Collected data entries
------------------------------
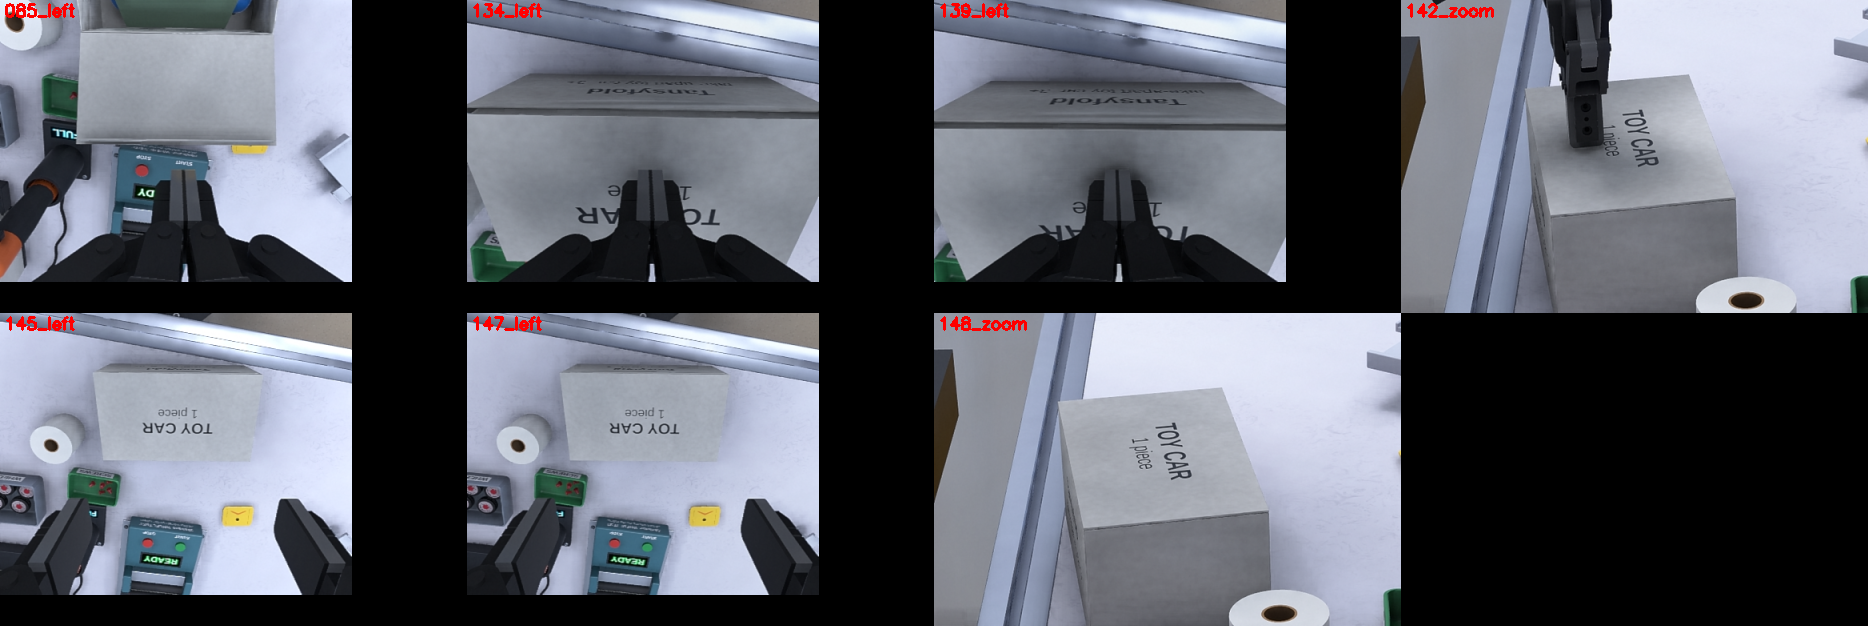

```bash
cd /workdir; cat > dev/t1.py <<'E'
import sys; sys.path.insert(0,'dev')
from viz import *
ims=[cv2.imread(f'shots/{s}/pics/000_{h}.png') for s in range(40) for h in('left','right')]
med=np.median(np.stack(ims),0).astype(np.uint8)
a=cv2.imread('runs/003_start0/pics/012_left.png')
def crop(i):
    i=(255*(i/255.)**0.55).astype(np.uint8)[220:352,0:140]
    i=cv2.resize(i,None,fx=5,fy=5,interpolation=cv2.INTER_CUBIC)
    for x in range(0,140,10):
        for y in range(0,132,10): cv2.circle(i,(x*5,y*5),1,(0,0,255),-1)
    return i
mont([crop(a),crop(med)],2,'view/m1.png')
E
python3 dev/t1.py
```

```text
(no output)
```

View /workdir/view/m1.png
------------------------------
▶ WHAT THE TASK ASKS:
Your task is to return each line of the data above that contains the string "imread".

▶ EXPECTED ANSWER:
ims=[cv2.imread(f'shots/{s}/pics/000_{h}.png') for s in range(40) for h in('left','right')]
a=cv2.imread('runs/003_start0/pics/012_left.png')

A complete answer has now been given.